Computer-generated images are becoming a popular way of presenting archaeological information. To date, however, the emphasis has been on using these images for display purposes, with interpretation and research taking second place to the demand for a visually stunning presentation. In realistic computer graphics, the main goal is the creation of images that are perceptually equivalent to a real scene. So for computer graphics to benefit the archaeological community they must offer the archaeologist the chance to extend or enhance their analysis of a site or artefact. Furthermore, the accuracy of the images produced should be quantifiable – the archaeologist must be confident that what they see in the generated image is comparable to what would have been seen originally.
Initial work in this area began in 1994 and in 2001 Dr Alan Chalmers and Duncan Brown (Southampton City Heritage Services) won Bristol University’s first Business Plan Competition with ‘ArchLight’, a system for producing highly realistic, computer-generated environments. Since then the research of the computer graphics group has focused on one area of realistic simulations that is often neglected: original lighting. Light cannot be captured in the archaeological record and consequently its importance is not always considered in interpretations of past environments. The ways in which we view, perceive and understand objects is governed by our current lighting methods – steady, bright electric light or large windows – but in order to understand how an environment and its contents were viewed in the past we must consider how they were illuminated.
Standard three-dimensional modeling software tends to base the lighting conditions on daylight, fluorescent light or filament bulbs, and not the lamp and candlelight used in past. Realistic lighting simulation must address both the physical interaction of light in a scene (how light is distributed) and the spectral profile of the light source (the colour of the light). With control over this, an accurately lit representation of an environment can be achieved and the virtual version of an original site or artefact can be manipulated without having to physically touch or harm the real version.
The archaeologist must be confident that what they see in the generated image is comparable to what would have been seen originally
Once an archaeological site or artefact has been modelled in a threedimensional modelling package it must be rendered. That is, the colours, textures, light and shading are computed thus producing the final images from the three-dimensional geometry. In order to obtain an approximation of the original lighting in an archaeological representation, two factors must be addressed in the rendering process. First, the spectral composition of the light – the colour of the light given off by the burning fuel – must match that of the fuel type that would have been used in a specific archaeological instance. Second, the distribution of this light – the path it takes around a scene and the reflections and inter-reflections that occur – must mimic the behaviour of light in the real world.
The only trace of light in the archaeological record is the methods used to provide it, be they hearths, candles, lamps or windows. In preindustrial societies, daylight was the regulating factor of the working hours. If we compare that to conditions today, sunlight is far less relevant to how we work.
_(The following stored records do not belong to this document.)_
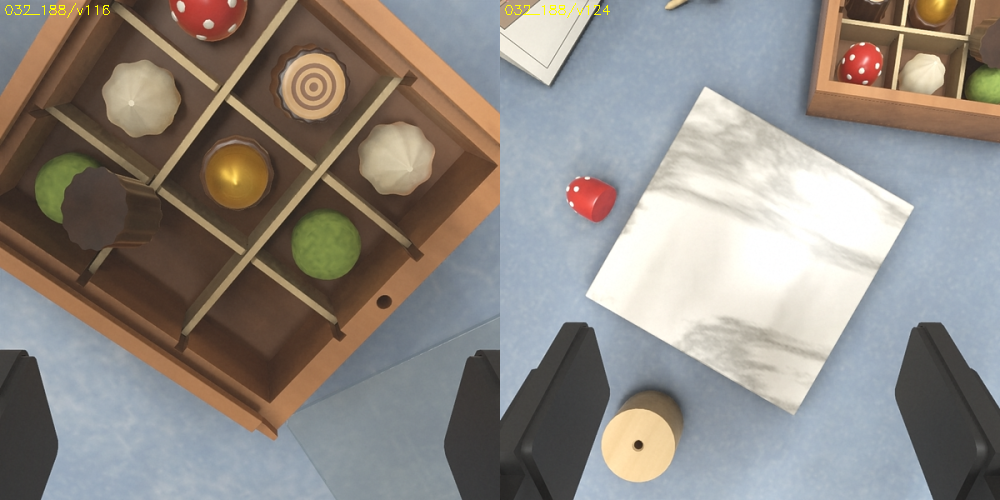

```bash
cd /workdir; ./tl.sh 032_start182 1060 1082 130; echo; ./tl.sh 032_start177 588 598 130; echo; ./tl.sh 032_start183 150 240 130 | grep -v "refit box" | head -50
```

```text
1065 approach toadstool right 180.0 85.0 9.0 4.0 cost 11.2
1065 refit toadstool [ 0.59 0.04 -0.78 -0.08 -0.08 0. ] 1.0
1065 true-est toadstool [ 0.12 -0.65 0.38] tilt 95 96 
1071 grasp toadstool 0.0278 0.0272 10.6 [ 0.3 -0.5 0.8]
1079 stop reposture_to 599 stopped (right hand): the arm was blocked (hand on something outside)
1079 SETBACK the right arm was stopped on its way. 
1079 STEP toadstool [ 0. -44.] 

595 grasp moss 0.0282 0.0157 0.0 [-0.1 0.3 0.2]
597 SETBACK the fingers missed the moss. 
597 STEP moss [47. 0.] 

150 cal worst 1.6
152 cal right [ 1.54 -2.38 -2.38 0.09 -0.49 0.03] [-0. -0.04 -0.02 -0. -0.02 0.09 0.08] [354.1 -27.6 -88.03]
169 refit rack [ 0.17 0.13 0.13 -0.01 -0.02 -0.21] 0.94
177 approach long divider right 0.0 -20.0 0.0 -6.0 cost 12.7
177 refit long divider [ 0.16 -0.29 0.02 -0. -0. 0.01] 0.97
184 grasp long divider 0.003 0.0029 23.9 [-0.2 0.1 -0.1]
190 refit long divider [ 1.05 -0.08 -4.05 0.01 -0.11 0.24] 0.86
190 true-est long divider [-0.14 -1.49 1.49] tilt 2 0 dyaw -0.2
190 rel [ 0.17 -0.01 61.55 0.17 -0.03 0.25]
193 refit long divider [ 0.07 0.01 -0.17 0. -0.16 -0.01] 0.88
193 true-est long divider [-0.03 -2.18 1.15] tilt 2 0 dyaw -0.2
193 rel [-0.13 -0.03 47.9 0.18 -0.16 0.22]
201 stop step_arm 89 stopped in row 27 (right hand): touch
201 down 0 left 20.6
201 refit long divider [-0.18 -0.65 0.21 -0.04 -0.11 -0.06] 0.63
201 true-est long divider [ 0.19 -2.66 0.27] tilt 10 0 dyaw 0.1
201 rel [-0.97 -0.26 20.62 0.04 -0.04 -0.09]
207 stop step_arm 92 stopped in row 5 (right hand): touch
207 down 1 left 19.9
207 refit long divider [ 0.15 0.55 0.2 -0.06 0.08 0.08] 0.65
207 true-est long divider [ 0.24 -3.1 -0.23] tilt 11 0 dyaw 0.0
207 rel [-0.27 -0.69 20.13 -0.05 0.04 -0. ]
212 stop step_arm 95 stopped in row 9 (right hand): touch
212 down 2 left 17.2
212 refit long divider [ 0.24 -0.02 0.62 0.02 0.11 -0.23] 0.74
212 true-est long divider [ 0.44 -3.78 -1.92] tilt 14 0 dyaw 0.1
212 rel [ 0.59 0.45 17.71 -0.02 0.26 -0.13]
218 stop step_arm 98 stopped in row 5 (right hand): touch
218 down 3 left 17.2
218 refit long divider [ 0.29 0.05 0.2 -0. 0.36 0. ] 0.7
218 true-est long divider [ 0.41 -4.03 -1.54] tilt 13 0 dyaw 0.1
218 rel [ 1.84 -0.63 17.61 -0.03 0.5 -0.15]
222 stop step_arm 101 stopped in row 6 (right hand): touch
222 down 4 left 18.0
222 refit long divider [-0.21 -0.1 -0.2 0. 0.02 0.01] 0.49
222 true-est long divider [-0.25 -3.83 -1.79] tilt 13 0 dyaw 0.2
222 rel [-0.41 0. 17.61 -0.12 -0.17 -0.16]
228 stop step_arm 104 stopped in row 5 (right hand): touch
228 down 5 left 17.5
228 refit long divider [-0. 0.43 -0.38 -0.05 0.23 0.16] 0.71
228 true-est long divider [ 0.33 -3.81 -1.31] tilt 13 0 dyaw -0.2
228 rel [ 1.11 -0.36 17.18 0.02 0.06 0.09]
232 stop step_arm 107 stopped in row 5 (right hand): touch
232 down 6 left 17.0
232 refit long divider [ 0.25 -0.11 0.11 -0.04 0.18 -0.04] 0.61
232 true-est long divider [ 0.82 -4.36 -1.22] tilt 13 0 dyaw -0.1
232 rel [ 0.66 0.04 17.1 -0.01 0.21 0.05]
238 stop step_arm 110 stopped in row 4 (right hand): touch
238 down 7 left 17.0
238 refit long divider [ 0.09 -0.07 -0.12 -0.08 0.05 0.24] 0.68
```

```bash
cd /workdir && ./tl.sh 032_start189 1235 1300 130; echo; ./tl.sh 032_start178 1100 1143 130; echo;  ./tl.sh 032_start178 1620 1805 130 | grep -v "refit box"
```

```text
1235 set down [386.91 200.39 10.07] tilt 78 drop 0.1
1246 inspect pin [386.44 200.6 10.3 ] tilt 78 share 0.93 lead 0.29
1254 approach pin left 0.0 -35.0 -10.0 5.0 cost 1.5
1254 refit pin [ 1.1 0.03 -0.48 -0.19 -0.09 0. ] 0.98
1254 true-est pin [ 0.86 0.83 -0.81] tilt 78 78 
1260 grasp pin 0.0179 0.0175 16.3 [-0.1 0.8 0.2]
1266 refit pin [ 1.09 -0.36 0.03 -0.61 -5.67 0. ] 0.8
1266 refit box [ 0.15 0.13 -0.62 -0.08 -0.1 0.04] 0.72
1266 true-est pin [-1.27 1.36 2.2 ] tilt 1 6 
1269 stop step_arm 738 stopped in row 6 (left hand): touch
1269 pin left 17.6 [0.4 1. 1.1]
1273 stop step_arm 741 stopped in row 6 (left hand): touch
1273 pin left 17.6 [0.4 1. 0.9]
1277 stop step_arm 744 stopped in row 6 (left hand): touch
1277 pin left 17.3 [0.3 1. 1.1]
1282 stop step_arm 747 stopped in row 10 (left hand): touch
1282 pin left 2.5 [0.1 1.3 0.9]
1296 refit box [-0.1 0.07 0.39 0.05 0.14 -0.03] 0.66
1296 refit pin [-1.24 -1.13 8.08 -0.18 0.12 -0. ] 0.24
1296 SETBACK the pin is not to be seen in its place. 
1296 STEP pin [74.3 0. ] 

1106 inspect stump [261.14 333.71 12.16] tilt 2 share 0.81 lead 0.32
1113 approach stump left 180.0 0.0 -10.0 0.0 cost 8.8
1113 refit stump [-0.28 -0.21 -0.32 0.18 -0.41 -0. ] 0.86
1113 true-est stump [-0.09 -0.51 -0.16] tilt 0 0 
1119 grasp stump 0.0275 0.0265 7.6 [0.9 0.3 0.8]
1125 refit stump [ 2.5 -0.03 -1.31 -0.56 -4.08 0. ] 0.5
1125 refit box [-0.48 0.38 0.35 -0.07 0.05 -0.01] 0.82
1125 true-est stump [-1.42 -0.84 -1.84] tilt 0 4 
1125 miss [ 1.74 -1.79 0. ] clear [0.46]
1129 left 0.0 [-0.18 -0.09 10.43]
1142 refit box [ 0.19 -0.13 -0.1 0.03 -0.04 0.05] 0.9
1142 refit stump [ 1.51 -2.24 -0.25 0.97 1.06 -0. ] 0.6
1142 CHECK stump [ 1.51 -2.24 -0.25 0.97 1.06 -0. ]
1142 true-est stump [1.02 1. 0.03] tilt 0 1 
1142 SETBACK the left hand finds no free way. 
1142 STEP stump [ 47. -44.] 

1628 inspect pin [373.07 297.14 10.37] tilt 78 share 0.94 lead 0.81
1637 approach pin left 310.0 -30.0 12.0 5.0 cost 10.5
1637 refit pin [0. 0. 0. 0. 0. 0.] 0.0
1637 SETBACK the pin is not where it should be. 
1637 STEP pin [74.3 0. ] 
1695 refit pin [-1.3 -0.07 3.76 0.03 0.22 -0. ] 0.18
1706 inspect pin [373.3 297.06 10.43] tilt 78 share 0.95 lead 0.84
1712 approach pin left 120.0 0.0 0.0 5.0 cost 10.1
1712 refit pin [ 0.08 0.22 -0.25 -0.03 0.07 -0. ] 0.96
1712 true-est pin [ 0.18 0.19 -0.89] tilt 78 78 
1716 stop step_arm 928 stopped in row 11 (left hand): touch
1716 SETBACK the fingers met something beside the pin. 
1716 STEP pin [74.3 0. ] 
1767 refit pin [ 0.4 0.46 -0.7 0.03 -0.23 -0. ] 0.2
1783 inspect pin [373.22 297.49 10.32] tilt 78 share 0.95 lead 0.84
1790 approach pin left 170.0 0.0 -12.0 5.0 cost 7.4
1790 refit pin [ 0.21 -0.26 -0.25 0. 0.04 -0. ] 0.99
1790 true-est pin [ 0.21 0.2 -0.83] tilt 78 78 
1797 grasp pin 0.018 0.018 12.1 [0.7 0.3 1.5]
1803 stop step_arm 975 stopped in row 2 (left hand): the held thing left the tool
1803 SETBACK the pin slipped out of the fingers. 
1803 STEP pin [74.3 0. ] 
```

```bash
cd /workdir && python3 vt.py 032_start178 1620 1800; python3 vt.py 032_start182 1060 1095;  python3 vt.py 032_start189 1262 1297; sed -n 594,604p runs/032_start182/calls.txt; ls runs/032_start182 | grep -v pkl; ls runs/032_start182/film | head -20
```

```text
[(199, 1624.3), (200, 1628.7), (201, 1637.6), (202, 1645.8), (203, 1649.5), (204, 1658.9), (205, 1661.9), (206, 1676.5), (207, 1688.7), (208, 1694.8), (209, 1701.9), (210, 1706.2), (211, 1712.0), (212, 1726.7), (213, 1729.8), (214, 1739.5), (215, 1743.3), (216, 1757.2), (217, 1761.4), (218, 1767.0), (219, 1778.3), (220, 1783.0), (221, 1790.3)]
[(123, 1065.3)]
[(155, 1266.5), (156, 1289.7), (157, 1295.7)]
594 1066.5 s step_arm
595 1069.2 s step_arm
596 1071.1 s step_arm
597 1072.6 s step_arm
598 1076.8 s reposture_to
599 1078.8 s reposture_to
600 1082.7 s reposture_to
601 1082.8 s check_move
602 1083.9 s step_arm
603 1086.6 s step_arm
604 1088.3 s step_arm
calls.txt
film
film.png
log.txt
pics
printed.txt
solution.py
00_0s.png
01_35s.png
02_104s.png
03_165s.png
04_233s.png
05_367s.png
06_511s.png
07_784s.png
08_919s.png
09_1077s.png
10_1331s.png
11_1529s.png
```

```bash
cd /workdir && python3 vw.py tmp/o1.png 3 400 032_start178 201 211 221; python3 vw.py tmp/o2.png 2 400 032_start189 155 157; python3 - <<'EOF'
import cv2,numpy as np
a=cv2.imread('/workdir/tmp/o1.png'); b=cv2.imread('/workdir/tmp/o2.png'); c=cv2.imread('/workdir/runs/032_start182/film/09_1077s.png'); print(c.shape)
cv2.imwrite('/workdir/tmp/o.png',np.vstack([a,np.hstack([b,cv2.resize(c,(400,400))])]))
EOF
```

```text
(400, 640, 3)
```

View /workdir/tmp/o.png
The evidence from architecture tells us the most about lighting – a lack of glass and a need for security often meant smaller windows, therefore dimmer interiors. Going further back in time, the unyielding darkness of a deep cave would require some form of artificial light for navigation purposes alone. It seems plausible that objects and environments were affected by the limitations of lighting, and this influence may have extended into their design. By recreating the means of illumination for a given environment and simulating it accurately, the archaeologist may (literally) find new ways of viewing things.
The initial step in recreating the light source involves experimental archaeology. In consultation with the Department of Archaeology, various types of light sources were physically recreated. These included tallow candles and reeds, an animal fat lamp, beeswax candles and olive oil lamps. Each of these fuels produces a different colour when burnt. To obtain this unique spectral profile for each fuel, detailed data were gathered using a spectroradiometer, a device that measures the absolute value of the spectral characteristics without making physical contact with the flame. The values obtained from the original light sources can then be used as lighting values for a computer-generated model, so that a scene can be rendered under its appropriate lighting conditions.
One of the most recent projects undertaken was Veronica Sundstedt’s MSc dissertation on the ancient Egyptian temple of Kalabsha. In 1963 the temple, which dates back to 30 BC, was moved to a new site in order to save it from the rising waters of Lake Nasser. Working closely with Egyptologists it has been possible to use computer graphics and information from the archaeological record to recreate the temple, place it back to its original location and orientation, and illuminate it as it may have appeared some 2,000 years ago. An animation was created showing how sunlight would have affected the perception of the temple over a ten-hour period in January 30 BC. A comparison of this animation and the video footage taken at the site in January 2003 enables the Egyptologists to compare just how the new location and orientation of the temple, in addition to the damage, has altered its appearance. The interior of the temple was also modelled in detail. This allows the Egyptologists to see how the hieroglyphics would have been perceived in the past – not as they are seen today, unpainted (the paint having long since faded) and under modern lighting – but brightly painted under the illumination of sesame oil lamps.
Overall, this research into colour and light has shown how easy it is for our own preconceptions to intrude into the ways we view archaeological objects or sites, but a definitive explanation should never be expected in archaeology. Visualising a past environment is fraught with difficulties from the outset, so a means of validating computer-generated representations provides an exciting opportunity to explore and test new ideas, with computer graphics becoming as beneficial to the archaeologist as they are to the public.